Winston Churchill once wrote that "history is written by the victors". Nagorski takes the view here that sometimes history also is not written by the victors when that history doesn't serve the victor's purposes. At the outset of the "Greatest Battle" Nagorski points out that while much has been written of the battles of Leningrad, Stalingrad, and Kursk for example the battle that ended on the outskirts of Moscow has been subjected to far less scrutiny by historians. Nagorski suggests that a primary reason why Moscow has received less historical scrutiny is the fact that the victor, in this case Stalin's USSR, had little to gain by promoting a battle that would cast Stalin in a less favorable light than Stalingrad or Kursk. Documents locked in NKVD/KGB archives stayed locked well past Stalin's regime. However, since the fall of the USSR a great amount of previously uncovered records has led both Russian and western historians to take a new look at the battle for Moscow.
Nagorski has done an excellent job here in amassing a tremendous amount of research material and presenting it in a way that can be appreciated by readers with either a general or specific interest in the subject matter.

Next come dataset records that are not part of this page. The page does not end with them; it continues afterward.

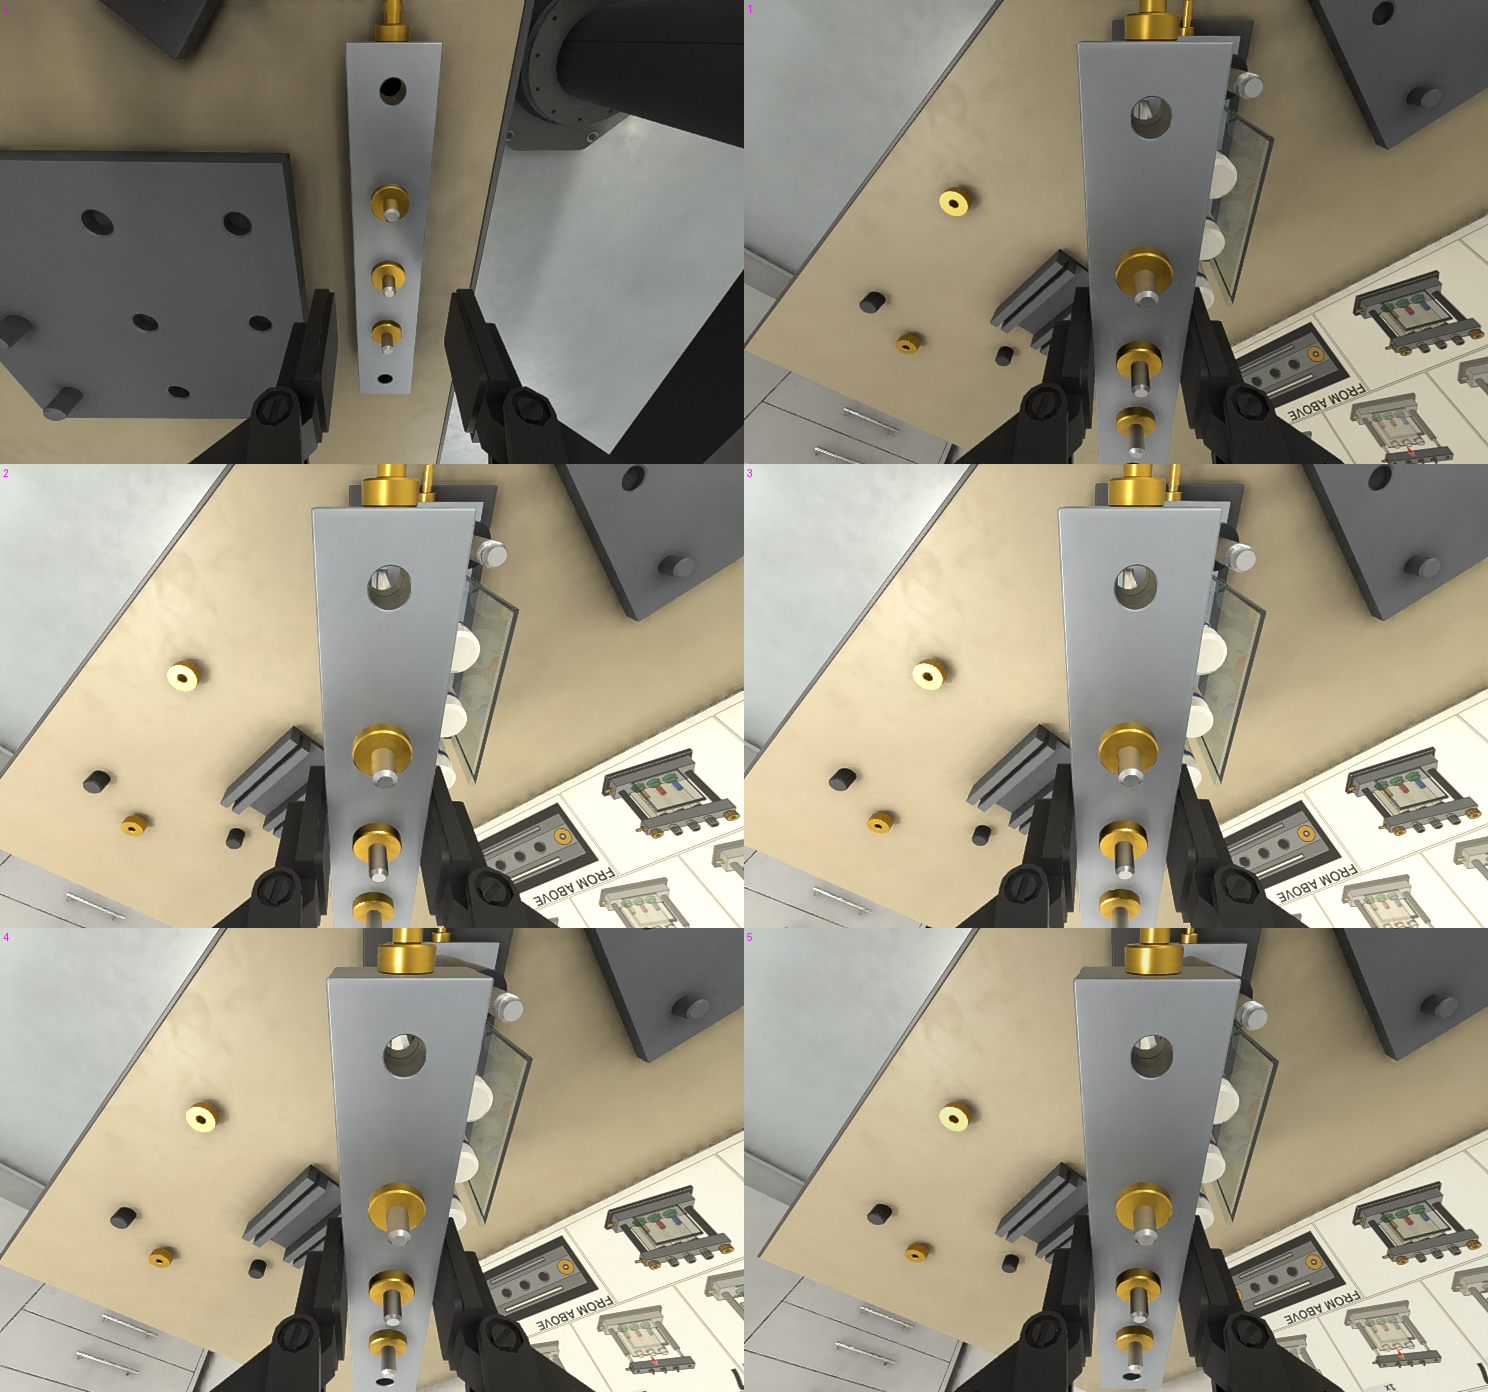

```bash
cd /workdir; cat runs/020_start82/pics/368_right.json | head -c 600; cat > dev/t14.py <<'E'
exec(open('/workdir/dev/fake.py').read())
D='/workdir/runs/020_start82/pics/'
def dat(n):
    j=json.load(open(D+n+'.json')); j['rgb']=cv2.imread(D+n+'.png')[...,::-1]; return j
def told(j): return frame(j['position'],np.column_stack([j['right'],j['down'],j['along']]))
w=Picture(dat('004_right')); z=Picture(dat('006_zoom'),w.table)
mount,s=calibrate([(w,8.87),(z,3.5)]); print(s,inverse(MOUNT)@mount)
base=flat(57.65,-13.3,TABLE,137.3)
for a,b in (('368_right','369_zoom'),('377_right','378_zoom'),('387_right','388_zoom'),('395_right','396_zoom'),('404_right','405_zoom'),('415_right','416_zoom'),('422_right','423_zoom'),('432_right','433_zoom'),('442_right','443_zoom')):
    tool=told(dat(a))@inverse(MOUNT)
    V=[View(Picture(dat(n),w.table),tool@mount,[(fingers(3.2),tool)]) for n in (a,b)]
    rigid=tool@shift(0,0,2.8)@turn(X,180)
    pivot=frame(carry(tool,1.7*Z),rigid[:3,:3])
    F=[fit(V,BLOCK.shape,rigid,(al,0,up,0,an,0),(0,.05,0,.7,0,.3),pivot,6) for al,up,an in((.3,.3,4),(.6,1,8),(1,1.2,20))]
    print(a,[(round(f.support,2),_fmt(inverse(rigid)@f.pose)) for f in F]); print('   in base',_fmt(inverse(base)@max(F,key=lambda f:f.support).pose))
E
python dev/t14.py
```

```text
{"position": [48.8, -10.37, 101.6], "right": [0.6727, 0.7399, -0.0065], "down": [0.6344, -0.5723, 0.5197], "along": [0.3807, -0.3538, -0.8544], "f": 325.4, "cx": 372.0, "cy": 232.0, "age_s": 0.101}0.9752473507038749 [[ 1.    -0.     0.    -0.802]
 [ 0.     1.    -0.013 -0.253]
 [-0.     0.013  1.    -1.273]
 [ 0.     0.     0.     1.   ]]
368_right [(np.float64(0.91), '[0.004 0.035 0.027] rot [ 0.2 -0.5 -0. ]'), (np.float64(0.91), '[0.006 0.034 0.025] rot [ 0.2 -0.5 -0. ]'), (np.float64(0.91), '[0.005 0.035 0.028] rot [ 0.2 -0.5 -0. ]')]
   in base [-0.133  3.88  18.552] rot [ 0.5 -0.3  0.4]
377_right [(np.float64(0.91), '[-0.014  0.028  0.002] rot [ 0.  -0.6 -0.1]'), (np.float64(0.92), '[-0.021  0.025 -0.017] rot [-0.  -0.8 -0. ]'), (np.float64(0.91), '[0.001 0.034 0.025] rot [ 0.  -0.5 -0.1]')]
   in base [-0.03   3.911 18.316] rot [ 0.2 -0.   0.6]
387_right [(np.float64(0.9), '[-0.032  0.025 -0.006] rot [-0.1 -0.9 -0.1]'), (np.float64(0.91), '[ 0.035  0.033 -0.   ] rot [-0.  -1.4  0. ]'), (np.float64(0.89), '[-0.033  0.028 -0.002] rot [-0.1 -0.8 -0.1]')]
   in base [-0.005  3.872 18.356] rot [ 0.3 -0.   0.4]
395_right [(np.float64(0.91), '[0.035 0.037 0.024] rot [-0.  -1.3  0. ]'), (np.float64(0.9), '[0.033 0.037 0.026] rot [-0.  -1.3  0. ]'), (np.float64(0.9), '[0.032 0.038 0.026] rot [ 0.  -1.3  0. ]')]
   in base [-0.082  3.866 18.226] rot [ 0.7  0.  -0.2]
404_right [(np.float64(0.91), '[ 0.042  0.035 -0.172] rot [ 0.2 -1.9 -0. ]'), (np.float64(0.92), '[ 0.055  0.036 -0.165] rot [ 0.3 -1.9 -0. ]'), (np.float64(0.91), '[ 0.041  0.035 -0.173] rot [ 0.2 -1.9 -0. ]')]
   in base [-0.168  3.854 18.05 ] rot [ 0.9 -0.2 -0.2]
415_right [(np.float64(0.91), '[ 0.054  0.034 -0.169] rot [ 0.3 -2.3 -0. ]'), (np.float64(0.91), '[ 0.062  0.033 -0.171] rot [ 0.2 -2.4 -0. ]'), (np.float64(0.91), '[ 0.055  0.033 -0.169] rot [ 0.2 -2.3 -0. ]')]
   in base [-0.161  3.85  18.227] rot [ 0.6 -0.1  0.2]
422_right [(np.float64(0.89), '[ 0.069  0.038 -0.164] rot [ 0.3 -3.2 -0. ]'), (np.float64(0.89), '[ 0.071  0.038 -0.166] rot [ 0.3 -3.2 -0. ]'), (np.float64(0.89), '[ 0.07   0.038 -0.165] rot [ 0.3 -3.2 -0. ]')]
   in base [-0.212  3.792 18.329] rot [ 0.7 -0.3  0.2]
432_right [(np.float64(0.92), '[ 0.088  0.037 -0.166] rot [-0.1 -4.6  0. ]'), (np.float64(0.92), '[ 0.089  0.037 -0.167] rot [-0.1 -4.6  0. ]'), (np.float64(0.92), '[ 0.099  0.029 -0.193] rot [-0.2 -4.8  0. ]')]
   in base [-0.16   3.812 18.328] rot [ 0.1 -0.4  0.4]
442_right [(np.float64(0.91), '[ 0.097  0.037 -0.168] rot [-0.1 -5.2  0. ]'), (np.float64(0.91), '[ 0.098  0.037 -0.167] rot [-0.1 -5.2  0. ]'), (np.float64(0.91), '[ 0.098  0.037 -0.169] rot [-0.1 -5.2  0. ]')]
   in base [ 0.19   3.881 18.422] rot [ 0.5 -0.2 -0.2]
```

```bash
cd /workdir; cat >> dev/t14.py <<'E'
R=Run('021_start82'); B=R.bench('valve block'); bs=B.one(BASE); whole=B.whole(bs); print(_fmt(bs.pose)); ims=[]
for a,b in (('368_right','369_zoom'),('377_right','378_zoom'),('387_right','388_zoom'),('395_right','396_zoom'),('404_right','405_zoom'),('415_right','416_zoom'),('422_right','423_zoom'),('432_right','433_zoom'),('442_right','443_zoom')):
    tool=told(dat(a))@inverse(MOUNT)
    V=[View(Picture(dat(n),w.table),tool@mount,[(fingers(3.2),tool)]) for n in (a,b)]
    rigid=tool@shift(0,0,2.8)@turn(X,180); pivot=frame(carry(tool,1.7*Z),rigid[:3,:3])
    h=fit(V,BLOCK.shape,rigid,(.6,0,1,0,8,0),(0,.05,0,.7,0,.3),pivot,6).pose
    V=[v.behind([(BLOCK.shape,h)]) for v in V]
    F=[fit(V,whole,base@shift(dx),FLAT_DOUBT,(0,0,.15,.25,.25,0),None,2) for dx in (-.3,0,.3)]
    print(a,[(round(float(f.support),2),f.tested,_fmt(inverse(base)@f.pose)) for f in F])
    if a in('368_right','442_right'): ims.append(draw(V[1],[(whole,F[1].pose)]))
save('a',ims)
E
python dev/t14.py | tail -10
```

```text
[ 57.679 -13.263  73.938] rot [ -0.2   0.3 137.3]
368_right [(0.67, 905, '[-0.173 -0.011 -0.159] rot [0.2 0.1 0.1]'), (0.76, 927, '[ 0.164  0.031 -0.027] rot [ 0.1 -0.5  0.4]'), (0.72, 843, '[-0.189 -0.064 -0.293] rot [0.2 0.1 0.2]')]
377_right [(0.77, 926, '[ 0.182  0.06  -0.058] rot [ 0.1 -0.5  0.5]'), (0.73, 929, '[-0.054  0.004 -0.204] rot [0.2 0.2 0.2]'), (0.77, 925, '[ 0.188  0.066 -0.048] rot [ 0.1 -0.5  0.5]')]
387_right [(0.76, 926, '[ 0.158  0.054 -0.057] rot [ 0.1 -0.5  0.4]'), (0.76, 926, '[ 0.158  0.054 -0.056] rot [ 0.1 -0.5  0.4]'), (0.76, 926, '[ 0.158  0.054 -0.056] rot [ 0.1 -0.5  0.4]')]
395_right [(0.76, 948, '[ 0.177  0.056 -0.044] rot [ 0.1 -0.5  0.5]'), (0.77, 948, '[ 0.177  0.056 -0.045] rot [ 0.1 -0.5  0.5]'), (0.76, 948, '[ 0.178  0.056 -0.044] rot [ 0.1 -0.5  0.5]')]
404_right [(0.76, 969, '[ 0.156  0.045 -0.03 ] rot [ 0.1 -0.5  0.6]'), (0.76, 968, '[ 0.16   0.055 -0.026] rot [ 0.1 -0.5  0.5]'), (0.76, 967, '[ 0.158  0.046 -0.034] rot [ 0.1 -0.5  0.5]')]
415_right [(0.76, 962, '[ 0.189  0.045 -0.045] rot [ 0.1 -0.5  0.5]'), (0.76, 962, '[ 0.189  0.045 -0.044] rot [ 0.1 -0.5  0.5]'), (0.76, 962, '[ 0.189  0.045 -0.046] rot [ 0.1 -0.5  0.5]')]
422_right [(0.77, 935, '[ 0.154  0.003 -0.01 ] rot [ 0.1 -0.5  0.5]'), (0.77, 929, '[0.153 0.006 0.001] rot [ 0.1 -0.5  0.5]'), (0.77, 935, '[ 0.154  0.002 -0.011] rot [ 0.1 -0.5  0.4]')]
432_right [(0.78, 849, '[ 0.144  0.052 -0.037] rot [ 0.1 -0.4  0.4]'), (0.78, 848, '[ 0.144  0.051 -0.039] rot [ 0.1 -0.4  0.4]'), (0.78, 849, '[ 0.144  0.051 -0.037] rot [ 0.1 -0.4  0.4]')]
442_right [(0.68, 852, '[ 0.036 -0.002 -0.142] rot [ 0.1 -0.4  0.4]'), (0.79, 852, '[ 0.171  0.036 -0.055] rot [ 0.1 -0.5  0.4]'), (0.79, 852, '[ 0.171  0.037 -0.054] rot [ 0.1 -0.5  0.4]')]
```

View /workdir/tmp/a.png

One of the great strengths of the book is Nagorski's wide-ranging approach to the battle. He does not rely on the old chestnut that it was simply the winter that stopped Hitler's armies. Rather, Nagorski spends a good deal of time (productively) setting out a whole range of interconnected decisions that had an impact of the course of the battle. For example, we see how Stalin's horrific purge of the Red Army in 1937 and the army's disastrous campaign in the Russo-Finnish war helped lead Hitler to conclude that a war in the east would be nasty, brutal, short and victorious. At the same time Nagorski points out how a good showing by the USSR's soldiers against Japan in Mongolia in 1939, led by Georgy Zhukov, was most likely a factor in Japan's decision not to support the German invasion by attacking Russia in the east. This decision allowed the USSR to rush 250,000 Red Army soldiers from Siberia, equipped with winter clothing, to join in the defense of Moscow. As Nagorski points out their arrival was critical to successful defense of Moscow.
Nagorski also does a good job of weaving individual stories into his `big-picture' narrative. This adds a bit of real flavor to the story he is telling and also avoids the trap of writing solely from the actions of the large players on the stage. I would note, however, that "Greatest Battle" is not really what I would call a military history. You won't see an order of battle or a narrative detailing military strategy. This is not a criticism as much as it is a notice to readers that this is an excellent general overview of the first seven months of the war in the east and was not intended to be a military treatise in the style of the incomparable David Glantz.
Last, there are three books that would serve as an excellent complement to "Greatest Battle". Nagorski makes favorable mention of the writing of Vasily Grossman a wonderful journalist and writer. His book Life and Fate (New York Review Books Classics)is a classic account of the great war as any I have read. Grossman's war reporting for the Red Army newspaper is mentioned by Nagorski often and can be found in - A Writer at War: A Soviet Journalist with the Red Army, 1941-1945. Last, Nagorski did an excellent job in connecting the fateful decisions made by Hitler, Stalin, and others. Ian Kershaw's Fateful Choices: Ten Decisions That Changed the World, 1940-1941really compelements what Nagorski has done so admirably in his Greatest Battle.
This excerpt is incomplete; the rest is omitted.